This story focuses on a study showing that elderly persons recovering from a disability get back to normal 25 percent sooner if they participate in a program of physical activity including “150 minutes of aerobic activity as well as strength, flexibility and balance training” per week. It points out that “walking was the cornerstone of the program.”
While it described the program in helpful terms, the story was light on the study’s specific findings, and seemed to assume that all people in this age group would see comparable results. Also, we would have been more satisfied if the story had mentioned early on that people in this age group should consult with their physicians before undertaking any kind of exercise program.
The story points out that the Centers for Disease Control and Prevention say that “just 28 percent of those 75 and up meet the recommendation for aerobic activity, and only 8 percent also did the suggested amount of strength training.” It says that too many of the elderly are sedentary, believing they’ve earned a focus on relaxation. But this and many other studies outline numerous health benefits from exercise and physical activity, even among the elderly, assuming their physical status is up for it. Physicians should help their patients decide what kind of physical program they should undertake, and as the story shows, even regular walking can be very helpful.
We’ll rate this category as non-applicable since the thrust of the story and the project it reports about is for elderly persons to adopt a routine of physical activity, the core of which is walking, which costs nothing. Certainly some costs are possible, say if for example a gym membership was desired, but neither the study or the story recommended that. Simple walking seemed to net ample positive results.
While quantification was minimal in this story, we’ll rate it barely satisfactory since it states those participating in the physical activity part of the study “cut the amount of time that people spent with a “major mobility disability” — defined as being unable to walk a quarter mile — by 25 percent compared to the education program.” But 25% of what?
It also stated that, “Previous findings from the same study showed that the exercise program lowered the risk of becoming disabled in the first place; this one showed that it sped recovery from an episode of disability and lowered the risk of subsequent episodes.” However, it failed to explain how much that risk was lowered, or whether it was an absolute risk or a relative risk.
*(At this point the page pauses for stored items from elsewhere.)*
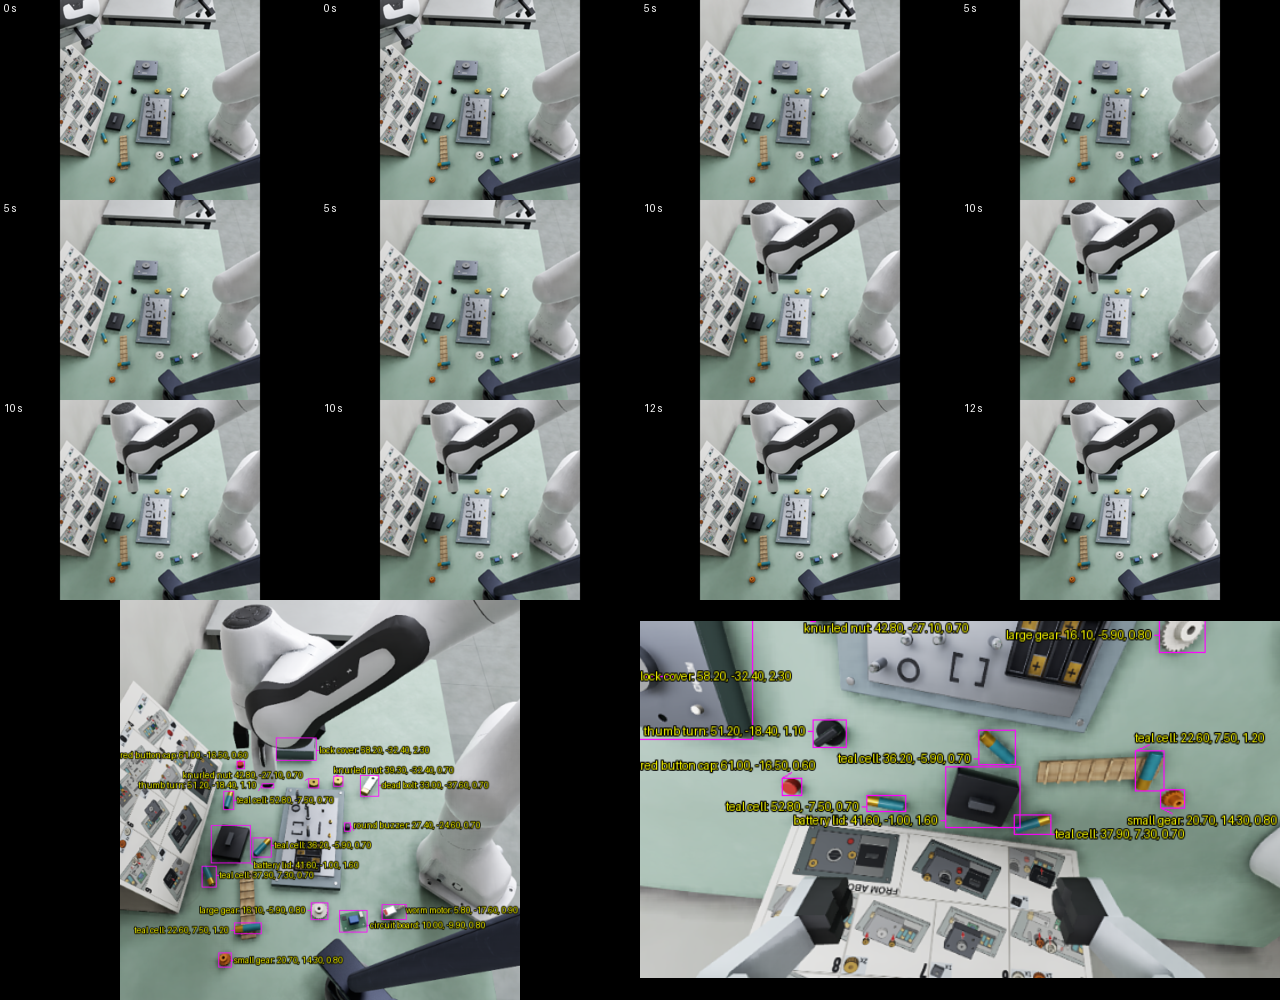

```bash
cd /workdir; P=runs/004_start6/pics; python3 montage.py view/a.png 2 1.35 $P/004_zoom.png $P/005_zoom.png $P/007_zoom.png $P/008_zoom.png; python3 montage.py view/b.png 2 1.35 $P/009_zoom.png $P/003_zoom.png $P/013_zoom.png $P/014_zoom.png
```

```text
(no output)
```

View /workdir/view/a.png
Statements offered by others in the story said that “people who engage in physical activity have a lower risk for heart disease, diabetes, certain cancers, depression, cognitive impairment and functional decline,” but gave no measures of how much those risks were lowered.
This story basically recommends physical activity for the elderly, which most experts would support. But the study in question focused on “sedentary people between 70 and 89 years old who had some functional limitations, but who could walk about a quarter of a mile in 15 minutes or less, unassisted by another person or a walker. (Canes were OK.)” There is obviously a great deal of variation in a population that broad and many included in that age bracket may also have balance, pain or stability issues that might preclude jumping into a similar program. We would have been happier if the story focused early on any new program of physical activity being clearly linked to an initial consult with the person’s physician. While the story does mention at the end that the authors of an accompanying editorial advised physicians that, “Prescribing exercise may be just as important as prescribing medications — perhaps even more important in some cases,” that seemed insufficient compared to the consequences of physical-activity-induced injury among the elderly.
As mentioned before, the story showed that the physical activity program “sped recovery from an episode of disability and lowered the risk of subsequent episodes” by 25 percent. It also explains that the study itself followed 1,600 participants for about 2.7 years — a considerable length of time for such a study. But that’s really the extent of the information offered. It describes participants only as being “sedentary” without defining the extent of that state. Nor does it give any information about the strength or endurance of the participants at the beginning and at the end of the study, indications that might help readers place themselves in a comparable continuum. It doesn’t even provide a gender breakdown of the participants although we know there are gender differences in stress and exercise among the aged. The story, while informative, deserved more specific information.
The story does not commit disease-mongering.
The story quotes an independent source, and doesn’t appear to have missed any conflicts of interest.
The most likely alternative is a rehab program that would incorporate many of the same elements as the study protocol.
Since walking and physical activity are available to all capable of such exercise, there is no question about availability here.
Yes, the story establishes novelty this way:
“Previous research has suggested that exercise can improve memory and reverse muscle loss in older adults, among other benefits.” and “Previous findings from the same study showed that the exercise program lowered the risk of becoming disabled in the first place; this one showed that it sped recovery from an episode of disability and lowered the risk of subsequent episodes.”
There is no evidence that this story relied on a news release.